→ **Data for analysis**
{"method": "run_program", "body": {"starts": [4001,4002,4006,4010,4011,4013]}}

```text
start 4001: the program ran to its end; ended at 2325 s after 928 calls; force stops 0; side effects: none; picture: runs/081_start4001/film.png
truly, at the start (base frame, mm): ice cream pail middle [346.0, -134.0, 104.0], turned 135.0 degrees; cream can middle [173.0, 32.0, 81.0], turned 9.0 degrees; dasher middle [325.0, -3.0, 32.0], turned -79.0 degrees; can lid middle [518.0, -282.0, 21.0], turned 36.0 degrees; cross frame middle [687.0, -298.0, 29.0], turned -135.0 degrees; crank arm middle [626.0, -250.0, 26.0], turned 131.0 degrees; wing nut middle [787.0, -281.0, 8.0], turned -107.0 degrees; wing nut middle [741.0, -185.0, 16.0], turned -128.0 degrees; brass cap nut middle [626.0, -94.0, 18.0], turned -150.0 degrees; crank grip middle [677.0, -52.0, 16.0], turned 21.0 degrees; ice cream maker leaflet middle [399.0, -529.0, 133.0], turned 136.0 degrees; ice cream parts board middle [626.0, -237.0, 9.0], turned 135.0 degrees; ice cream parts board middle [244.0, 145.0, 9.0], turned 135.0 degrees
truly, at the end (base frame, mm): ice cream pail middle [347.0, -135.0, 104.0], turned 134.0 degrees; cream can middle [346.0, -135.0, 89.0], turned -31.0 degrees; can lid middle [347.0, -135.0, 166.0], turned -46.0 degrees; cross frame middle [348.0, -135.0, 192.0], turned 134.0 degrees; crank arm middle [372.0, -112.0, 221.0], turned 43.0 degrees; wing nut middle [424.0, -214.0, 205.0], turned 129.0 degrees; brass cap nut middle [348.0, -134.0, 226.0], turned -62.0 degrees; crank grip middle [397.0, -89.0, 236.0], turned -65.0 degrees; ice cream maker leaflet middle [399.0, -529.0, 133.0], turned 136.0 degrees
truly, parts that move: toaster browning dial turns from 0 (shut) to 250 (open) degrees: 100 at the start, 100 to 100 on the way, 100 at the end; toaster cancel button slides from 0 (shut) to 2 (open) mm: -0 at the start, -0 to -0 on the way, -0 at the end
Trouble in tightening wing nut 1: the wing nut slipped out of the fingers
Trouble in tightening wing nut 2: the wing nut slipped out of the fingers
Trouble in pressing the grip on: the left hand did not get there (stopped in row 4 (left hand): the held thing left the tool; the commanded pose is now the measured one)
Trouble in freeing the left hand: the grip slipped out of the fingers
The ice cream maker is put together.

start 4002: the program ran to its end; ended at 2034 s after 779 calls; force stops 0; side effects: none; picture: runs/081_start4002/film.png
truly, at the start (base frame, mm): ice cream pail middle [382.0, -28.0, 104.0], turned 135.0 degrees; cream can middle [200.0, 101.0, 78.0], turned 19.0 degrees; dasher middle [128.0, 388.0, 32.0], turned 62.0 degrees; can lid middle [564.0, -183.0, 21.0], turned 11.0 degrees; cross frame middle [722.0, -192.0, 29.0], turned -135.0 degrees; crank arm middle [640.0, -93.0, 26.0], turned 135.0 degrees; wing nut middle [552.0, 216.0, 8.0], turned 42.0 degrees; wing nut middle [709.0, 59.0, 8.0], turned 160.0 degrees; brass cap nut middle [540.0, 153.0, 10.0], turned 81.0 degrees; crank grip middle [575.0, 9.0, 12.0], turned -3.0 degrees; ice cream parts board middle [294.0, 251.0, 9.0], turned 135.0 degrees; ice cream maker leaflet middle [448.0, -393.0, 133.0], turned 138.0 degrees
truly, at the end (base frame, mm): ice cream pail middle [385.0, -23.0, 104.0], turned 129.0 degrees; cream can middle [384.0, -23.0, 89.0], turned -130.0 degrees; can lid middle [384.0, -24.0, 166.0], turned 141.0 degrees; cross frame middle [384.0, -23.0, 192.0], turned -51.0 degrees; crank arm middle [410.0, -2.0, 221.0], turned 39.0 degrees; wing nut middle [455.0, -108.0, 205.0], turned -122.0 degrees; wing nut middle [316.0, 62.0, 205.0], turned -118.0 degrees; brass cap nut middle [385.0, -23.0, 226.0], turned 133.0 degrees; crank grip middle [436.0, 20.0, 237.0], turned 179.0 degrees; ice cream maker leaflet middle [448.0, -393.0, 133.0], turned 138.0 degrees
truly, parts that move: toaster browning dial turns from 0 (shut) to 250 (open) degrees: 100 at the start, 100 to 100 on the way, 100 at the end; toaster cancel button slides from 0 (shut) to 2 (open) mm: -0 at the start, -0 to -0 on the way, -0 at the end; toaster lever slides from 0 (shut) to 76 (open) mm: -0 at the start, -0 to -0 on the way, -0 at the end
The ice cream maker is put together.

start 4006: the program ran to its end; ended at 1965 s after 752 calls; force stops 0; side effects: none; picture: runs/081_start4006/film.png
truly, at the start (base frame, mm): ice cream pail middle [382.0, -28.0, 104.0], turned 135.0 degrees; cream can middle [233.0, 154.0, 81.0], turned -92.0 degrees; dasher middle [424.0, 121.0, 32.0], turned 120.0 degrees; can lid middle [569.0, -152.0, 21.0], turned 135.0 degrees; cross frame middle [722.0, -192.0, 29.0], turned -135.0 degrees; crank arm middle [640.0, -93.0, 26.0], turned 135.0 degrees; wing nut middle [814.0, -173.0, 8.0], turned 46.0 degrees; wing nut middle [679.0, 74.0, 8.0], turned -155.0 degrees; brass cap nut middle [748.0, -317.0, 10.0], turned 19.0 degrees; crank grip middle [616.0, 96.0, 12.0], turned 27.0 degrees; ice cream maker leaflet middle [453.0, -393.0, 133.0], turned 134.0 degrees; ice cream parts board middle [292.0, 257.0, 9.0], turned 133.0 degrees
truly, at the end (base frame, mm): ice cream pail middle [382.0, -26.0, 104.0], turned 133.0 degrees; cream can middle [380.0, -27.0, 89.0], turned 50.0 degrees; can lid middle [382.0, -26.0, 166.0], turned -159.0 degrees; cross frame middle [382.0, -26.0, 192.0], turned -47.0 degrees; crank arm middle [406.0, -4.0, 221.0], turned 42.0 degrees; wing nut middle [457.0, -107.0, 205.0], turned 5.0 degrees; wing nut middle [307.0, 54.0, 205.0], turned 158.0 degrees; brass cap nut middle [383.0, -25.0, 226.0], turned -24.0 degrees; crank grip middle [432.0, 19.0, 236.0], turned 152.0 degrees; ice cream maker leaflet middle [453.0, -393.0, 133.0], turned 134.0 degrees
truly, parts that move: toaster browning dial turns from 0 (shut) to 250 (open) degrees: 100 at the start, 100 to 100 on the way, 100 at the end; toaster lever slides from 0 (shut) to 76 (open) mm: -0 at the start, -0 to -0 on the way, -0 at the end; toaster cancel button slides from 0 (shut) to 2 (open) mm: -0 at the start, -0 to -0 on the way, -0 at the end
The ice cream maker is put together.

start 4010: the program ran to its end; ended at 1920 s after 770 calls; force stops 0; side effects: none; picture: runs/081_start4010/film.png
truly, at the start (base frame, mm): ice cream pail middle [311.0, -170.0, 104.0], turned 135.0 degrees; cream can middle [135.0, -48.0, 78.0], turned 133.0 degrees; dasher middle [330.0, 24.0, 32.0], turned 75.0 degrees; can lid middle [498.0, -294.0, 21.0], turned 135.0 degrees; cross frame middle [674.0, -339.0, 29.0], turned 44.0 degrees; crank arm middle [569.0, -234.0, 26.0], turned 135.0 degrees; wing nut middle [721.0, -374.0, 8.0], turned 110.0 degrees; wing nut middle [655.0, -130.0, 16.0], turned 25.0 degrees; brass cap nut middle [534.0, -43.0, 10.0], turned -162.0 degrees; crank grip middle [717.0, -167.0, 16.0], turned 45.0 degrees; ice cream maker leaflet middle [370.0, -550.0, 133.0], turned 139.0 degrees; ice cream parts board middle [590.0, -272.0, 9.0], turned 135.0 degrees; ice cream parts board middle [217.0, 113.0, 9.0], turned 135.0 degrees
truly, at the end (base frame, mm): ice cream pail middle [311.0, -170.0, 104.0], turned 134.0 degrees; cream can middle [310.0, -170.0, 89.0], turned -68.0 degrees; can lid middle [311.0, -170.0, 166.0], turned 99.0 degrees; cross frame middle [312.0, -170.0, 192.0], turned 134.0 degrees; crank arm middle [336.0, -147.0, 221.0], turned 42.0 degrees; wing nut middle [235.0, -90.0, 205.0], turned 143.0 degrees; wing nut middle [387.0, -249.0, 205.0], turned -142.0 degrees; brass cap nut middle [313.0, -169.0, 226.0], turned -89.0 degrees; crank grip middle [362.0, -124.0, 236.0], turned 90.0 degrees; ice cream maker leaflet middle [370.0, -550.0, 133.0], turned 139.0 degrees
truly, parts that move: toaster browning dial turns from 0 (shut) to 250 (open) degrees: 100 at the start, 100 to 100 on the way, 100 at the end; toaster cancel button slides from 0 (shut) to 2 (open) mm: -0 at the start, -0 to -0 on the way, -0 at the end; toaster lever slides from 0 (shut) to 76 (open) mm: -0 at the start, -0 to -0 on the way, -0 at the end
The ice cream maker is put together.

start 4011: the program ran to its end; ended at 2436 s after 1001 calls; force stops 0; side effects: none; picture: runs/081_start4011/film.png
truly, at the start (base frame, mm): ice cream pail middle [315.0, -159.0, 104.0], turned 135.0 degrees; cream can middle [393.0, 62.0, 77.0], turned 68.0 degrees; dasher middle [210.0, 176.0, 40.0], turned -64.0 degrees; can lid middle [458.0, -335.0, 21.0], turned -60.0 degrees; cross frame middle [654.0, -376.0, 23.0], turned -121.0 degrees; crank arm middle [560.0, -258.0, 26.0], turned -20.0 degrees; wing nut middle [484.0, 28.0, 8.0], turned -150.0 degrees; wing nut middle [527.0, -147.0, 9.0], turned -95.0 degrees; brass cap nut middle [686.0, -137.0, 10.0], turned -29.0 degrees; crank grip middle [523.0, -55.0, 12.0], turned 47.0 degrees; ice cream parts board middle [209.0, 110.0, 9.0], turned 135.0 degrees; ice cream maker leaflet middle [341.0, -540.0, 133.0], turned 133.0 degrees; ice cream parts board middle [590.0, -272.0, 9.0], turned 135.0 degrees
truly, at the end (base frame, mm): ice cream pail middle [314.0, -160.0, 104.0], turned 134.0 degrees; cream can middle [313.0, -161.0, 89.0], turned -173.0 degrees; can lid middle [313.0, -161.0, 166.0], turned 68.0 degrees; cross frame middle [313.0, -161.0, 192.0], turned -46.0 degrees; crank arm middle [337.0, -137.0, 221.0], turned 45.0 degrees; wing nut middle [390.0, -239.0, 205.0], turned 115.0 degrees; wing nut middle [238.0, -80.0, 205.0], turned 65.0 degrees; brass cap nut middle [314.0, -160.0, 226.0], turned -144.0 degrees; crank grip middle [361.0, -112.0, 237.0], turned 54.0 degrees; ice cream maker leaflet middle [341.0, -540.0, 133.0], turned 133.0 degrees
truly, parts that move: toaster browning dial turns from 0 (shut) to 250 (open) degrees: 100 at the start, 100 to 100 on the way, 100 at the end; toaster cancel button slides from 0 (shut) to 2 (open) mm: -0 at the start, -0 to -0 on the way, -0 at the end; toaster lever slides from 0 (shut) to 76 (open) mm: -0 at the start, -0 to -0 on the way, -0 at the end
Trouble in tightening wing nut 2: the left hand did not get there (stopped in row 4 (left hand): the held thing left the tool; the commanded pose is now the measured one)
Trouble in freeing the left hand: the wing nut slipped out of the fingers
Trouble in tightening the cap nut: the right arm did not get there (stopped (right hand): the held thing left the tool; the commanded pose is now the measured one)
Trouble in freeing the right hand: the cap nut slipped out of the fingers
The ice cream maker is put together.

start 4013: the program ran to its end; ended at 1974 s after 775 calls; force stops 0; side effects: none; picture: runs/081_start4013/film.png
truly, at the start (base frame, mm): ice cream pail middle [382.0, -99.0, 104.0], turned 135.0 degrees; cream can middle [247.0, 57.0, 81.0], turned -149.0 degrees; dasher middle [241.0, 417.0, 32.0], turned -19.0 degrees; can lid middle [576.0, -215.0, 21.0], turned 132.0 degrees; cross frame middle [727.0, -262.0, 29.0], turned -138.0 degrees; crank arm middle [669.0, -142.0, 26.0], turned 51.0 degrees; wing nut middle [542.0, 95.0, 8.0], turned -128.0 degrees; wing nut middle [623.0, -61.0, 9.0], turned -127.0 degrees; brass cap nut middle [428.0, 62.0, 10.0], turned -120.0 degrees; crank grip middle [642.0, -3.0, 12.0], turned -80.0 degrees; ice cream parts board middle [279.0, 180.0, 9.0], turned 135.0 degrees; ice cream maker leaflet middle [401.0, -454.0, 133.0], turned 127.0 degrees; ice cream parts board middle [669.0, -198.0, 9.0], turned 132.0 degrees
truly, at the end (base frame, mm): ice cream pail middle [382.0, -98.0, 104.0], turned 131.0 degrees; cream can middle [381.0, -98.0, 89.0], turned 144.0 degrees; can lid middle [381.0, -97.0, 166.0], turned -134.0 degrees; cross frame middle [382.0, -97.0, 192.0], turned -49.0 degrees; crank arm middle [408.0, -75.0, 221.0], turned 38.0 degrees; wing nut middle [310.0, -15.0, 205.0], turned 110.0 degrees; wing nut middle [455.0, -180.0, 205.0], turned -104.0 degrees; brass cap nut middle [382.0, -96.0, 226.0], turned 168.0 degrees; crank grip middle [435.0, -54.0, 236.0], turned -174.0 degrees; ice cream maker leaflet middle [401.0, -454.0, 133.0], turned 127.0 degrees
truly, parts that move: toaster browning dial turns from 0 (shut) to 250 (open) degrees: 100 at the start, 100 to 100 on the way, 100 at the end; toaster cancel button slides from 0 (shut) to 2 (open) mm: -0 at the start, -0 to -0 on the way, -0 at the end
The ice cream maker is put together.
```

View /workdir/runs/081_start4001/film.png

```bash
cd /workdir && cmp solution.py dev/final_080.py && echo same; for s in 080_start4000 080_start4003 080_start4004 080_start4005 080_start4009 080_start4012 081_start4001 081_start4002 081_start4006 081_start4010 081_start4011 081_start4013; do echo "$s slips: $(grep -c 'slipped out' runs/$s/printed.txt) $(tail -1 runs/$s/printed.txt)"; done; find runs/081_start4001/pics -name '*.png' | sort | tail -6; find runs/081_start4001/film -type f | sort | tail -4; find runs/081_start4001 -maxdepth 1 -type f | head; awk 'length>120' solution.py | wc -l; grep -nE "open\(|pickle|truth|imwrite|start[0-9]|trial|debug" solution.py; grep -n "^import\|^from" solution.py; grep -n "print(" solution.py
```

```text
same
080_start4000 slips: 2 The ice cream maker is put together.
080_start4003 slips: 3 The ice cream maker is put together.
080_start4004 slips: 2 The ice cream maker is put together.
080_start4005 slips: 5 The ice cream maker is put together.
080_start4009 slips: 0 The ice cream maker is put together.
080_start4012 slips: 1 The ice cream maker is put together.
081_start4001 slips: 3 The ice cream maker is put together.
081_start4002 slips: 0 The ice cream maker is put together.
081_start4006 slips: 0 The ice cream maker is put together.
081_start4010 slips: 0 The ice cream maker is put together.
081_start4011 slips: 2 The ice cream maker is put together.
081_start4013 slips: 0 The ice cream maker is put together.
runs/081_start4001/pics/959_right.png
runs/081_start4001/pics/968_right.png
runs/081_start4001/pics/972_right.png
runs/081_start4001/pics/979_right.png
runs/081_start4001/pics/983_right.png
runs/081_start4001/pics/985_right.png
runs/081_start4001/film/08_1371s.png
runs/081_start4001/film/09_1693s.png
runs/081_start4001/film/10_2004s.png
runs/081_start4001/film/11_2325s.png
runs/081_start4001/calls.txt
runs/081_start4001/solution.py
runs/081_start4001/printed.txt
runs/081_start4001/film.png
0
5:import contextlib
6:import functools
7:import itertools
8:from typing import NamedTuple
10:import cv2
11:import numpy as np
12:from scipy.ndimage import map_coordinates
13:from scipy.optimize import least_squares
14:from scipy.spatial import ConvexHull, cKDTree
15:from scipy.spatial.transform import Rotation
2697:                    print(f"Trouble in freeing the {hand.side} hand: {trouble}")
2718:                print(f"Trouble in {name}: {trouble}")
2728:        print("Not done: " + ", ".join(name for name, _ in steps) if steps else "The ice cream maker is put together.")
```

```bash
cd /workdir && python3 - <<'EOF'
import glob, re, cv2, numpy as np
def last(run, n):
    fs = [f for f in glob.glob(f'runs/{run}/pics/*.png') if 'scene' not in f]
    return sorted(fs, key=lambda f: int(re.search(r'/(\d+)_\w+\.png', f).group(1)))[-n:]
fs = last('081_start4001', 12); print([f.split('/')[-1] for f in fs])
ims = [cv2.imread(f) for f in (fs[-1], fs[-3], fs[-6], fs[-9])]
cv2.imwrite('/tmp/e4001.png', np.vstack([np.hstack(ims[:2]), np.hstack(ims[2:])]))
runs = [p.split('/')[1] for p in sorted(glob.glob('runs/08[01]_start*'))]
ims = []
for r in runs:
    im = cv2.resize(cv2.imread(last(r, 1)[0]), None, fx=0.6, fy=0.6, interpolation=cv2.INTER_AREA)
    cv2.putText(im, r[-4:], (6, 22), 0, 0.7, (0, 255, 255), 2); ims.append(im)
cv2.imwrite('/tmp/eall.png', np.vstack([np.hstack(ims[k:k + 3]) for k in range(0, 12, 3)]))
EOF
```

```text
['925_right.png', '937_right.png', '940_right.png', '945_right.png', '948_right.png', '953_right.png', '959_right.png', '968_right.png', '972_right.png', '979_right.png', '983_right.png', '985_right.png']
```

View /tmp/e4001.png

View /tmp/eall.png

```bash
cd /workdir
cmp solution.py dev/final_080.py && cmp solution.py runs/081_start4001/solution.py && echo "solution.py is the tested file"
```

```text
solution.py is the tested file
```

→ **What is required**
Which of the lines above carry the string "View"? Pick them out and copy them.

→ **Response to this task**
View /workdir/runs/081_start4001/film.png
View /tmp/e4001.png
View /tmp/eall.png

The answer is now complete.